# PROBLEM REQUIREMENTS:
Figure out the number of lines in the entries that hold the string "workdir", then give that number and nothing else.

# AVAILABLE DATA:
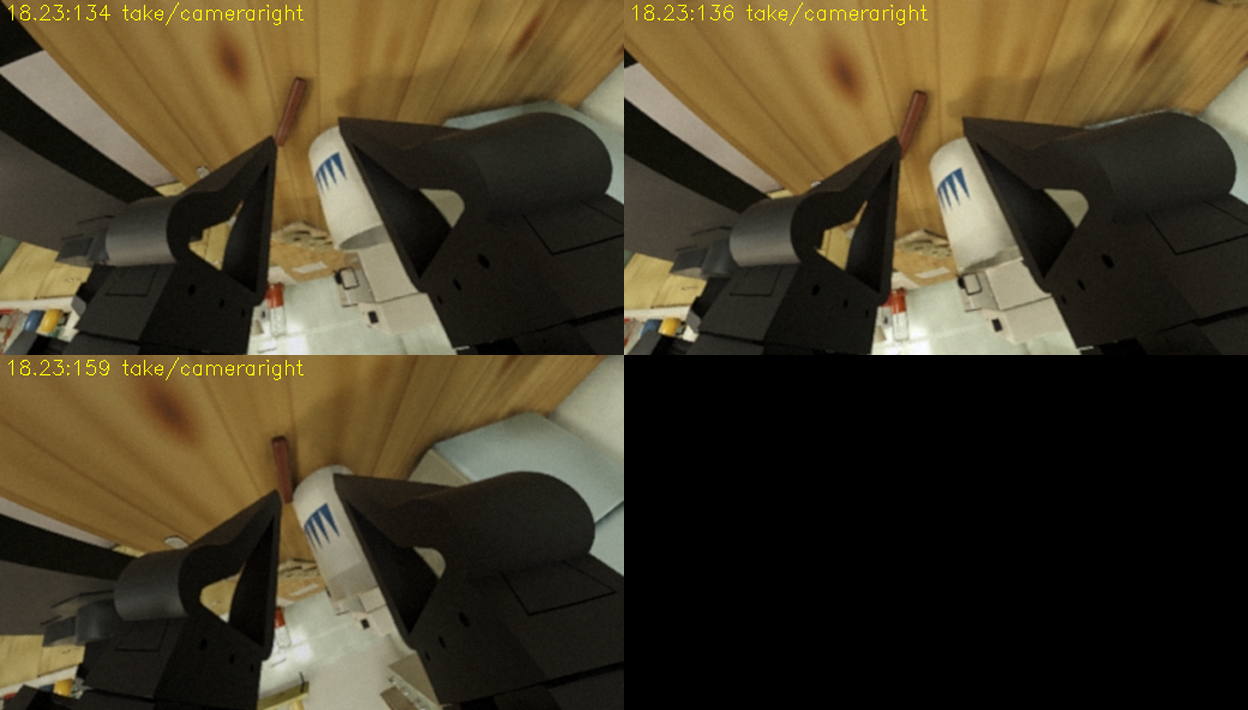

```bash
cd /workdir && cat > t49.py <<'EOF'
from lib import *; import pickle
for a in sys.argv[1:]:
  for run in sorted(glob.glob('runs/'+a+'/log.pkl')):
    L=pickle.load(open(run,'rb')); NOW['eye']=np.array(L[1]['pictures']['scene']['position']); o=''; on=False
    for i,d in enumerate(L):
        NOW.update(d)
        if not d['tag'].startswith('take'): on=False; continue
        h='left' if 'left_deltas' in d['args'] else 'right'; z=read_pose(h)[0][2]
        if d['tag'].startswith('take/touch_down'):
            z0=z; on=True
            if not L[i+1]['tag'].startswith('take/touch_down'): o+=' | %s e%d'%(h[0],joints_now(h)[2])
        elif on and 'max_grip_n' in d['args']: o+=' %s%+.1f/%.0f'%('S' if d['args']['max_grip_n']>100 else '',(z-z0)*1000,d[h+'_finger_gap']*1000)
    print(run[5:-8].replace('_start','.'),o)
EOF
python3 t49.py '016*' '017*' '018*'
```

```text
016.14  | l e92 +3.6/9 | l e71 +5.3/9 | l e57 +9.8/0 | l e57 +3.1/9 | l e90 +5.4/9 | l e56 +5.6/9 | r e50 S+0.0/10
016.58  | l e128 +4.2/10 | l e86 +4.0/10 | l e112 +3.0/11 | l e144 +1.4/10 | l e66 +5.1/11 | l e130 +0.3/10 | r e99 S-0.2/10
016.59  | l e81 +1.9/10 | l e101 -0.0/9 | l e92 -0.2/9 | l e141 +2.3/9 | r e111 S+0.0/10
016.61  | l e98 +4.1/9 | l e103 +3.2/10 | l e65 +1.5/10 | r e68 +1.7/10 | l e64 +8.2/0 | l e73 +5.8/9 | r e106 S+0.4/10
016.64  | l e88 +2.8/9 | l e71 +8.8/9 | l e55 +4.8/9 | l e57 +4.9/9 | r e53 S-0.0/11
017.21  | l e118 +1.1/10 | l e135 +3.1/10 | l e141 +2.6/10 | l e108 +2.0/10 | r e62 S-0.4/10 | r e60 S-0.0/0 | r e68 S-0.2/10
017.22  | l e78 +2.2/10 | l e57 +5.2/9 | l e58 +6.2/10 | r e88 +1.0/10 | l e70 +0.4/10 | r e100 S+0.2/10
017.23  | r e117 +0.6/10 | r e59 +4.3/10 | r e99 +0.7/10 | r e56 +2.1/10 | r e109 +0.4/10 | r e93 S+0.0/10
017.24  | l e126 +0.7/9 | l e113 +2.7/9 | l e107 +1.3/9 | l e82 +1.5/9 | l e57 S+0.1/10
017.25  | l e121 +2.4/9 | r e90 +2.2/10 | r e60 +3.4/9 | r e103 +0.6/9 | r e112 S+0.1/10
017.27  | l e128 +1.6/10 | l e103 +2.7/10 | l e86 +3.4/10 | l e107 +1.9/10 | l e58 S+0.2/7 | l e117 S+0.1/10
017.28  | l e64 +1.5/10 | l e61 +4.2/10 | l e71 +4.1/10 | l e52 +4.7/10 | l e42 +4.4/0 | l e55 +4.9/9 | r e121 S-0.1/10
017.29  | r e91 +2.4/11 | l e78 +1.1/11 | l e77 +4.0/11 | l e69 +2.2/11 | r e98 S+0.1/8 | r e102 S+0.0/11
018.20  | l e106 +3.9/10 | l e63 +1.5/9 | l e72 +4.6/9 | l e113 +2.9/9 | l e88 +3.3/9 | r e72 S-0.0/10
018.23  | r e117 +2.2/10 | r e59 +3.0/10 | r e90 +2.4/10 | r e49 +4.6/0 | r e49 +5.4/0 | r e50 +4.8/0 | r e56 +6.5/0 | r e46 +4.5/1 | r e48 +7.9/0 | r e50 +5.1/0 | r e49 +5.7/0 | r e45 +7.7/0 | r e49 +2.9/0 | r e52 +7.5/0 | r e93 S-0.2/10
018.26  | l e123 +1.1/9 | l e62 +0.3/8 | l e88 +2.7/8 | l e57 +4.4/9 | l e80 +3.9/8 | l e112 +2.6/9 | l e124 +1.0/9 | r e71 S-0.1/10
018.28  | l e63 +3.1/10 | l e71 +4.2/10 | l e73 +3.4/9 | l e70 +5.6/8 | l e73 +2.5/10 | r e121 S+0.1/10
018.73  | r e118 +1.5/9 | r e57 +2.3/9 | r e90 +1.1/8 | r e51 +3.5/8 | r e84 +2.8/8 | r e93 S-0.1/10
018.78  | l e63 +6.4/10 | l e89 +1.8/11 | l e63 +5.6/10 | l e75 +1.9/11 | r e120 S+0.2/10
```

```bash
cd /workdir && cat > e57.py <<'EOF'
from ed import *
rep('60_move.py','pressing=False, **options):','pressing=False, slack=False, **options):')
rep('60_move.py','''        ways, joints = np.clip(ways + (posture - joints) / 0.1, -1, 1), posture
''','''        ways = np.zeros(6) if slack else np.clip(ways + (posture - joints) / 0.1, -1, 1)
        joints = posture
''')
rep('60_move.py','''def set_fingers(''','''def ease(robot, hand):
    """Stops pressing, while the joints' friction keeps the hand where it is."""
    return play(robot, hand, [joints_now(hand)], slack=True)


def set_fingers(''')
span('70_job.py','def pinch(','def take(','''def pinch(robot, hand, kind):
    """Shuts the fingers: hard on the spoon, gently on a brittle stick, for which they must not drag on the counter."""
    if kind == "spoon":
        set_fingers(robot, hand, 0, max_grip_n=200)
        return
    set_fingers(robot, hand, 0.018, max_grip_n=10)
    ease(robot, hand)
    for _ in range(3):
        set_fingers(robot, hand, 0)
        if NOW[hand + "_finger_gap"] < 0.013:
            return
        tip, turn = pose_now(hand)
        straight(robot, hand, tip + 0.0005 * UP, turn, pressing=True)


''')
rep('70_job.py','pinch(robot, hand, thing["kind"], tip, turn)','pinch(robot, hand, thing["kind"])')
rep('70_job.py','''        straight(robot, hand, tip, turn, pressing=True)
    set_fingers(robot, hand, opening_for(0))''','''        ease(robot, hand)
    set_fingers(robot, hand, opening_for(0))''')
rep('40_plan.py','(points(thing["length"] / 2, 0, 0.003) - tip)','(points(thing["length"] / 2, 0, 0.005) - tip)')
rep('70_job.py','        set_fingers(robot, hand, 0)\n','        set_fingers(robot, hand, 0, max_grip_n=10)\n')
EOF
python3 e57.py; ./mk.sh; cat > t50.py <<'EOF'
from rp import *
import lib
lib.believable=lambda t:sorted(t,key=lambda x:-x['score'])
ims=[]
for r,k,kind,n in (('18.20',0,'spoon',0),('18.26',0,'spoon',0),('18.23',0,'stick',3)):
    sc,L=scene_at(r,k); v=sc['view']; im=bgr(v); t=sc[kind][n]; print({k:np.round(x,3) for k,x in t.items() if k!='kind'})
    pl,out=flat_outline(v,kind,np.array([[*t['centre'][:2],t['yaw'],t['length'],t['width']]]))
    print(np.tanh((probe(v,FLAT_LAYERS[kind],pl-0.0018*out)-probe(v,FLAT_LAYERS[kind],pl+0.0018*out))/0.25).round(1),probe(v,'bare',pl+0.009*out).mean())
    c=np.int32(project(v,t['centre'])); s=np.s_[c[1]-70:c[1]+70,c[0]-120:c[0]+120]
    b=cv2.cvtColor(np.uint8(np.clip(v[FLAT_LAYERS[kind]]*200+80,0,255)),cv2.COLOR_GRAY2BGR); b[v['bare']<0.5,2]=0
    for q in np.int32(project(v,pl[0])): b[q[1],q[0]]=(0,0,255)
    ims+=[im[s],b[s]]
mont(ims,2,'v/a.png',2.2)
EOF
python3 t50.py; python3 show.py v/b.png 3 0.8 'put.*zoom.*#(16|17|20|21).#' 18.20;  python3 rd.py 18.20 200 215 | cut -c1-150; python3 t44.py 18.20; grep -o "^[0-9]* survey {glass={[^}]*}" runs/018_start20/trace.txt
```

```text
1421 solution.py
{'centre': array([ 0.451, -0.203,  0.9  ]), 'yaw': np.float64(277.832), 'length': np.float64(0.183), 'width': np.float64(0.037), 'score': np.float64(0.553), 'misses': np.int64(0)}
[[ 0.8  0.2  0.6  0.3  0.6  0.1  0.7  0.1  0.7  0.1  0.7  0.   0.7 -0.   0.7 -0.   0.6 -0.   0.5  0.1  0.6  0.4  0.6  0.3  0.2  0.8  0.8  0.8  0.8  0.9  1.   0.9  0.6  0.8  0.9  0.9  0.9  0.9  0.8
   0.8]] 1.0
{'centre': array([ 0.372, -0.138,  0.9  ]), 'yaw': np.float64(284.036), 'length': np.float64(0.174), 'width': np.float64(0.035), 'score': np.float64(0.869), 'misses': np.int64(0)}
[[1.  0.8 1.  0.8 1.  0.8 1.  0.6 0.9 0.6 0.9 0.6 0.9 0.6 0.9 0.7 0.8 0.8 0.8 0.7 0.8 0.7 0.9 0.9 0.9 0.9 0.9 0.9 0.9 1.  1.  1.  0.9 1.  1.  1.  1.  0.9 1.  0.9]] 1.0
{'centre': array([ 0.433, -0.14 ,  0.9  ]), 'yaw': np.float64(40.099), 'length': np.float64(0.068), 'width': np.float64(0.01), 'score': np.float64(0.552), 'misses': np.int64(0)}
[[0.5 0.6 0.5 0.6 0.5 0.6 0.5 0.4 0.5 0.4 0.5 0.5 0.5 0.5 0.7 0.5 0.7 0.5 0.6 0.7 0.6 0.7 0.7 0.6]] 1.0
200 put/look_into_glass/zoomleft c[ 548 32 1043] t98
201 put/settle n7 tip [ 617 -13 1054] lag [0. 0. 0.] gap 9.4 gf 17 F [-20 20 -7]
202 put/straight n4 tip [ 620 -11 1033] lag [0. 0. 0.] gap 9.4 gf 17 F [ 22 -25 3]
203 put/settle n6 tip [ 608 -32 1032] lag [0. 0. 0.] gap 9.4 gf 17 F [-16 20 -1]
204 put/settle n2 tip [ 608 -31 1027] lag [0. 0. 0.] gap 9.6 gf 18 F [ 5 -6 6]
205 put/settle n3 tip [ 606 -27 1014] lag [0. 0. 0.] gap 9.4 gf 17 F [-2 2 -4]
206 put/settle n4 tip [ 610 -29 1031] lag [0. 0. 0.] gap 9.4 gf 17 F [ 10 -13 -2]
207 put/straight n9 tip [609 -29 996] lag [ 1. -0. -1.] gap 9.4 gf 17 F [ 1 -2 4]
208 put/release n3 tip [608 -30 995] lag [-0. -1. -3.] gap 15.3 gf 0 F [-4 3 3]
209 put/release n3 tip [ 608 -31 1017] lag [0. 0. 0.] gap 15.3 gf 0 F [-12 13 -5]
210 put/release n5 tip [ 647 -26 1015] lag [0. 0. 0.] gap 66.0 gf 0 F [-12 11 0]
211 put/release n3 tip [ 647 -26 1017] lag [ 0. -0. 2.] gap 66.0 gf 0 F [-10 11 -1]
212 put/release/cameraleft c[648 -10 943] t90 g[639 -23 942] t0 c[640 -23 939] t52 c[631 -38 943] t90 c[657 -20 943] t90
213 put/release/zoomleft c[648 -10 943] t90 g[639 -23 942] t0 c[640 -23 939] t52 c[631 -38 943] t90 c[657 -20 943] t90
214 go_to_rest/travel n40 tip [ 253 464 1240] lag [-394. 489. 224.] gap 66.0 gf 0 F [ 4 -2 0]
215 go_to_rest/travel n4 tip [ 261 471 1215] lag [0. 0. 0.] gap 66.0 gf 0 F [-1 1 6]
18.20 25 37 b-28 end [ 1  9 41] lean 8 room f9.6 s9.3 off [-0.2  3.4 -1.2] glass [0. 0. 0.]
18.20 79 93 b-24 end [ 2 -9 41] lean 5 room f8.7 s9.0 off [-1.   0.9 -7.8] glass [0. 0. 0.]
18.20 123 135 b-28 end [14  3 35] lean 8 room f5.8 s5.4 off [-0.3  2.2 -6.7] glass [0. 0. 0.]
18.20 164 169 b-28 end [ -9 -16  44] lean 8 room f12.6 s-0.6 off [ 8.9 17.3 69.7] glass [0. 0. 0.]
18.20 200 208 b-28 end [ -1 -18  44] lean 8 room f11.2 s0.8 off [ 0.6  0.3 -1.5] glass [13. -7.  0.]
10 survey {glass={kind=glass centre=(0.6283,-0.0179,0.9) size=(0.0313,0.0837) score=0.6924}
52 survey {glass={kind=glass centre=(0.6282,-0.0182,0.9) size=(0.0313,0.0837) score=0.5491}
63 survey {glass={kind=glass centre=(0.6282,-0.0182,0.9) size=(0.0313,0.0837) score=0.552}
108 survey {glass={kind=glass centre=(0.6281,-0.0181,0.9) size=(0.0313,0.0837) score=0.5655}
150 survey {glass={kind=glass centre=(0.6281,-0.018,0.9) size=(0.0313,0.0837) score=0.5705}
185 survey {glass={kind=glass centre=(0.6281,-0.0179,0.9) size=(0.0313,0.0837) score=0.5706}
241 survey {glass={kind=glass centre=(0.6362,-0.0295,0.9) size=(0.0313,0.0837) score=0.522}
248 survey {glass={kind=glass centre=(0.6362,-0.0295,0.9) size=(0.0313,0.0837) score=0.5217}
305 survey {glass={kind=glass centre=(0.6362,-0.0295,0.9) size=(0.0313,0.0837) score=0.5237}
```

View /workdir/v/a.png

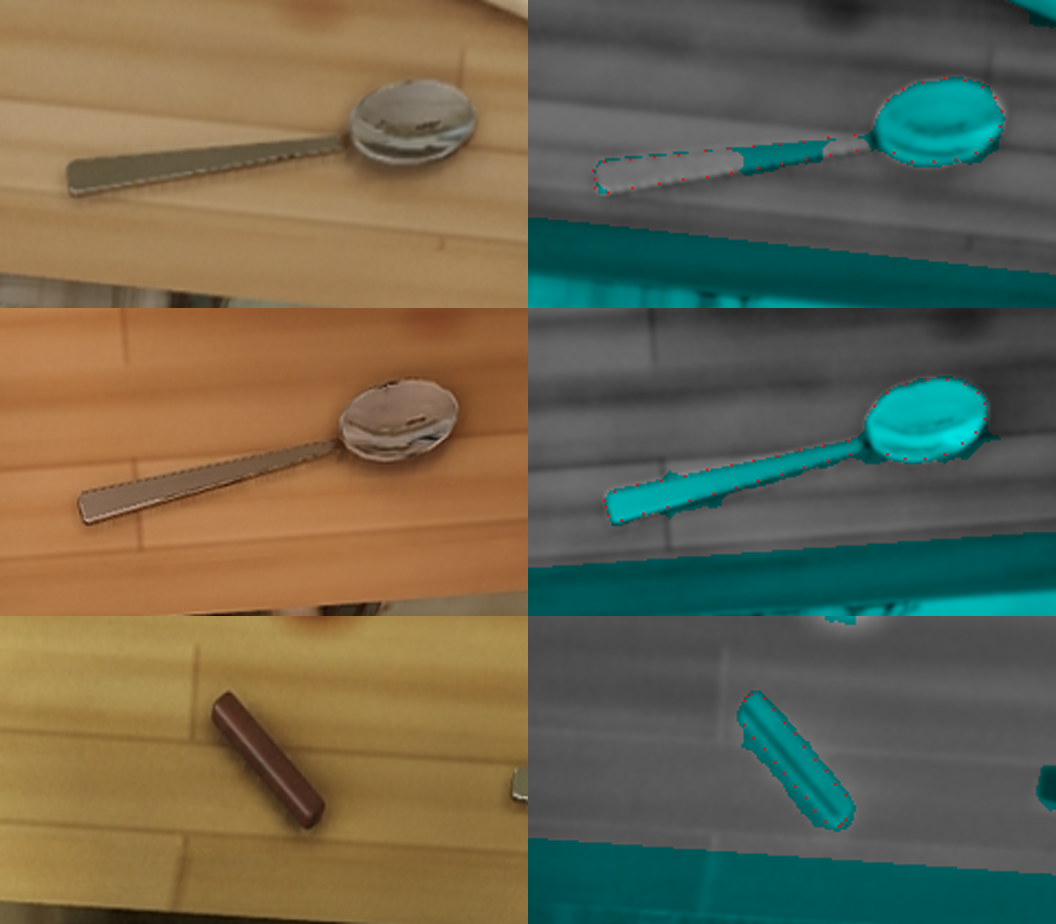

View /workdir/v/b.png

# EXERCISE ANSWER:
4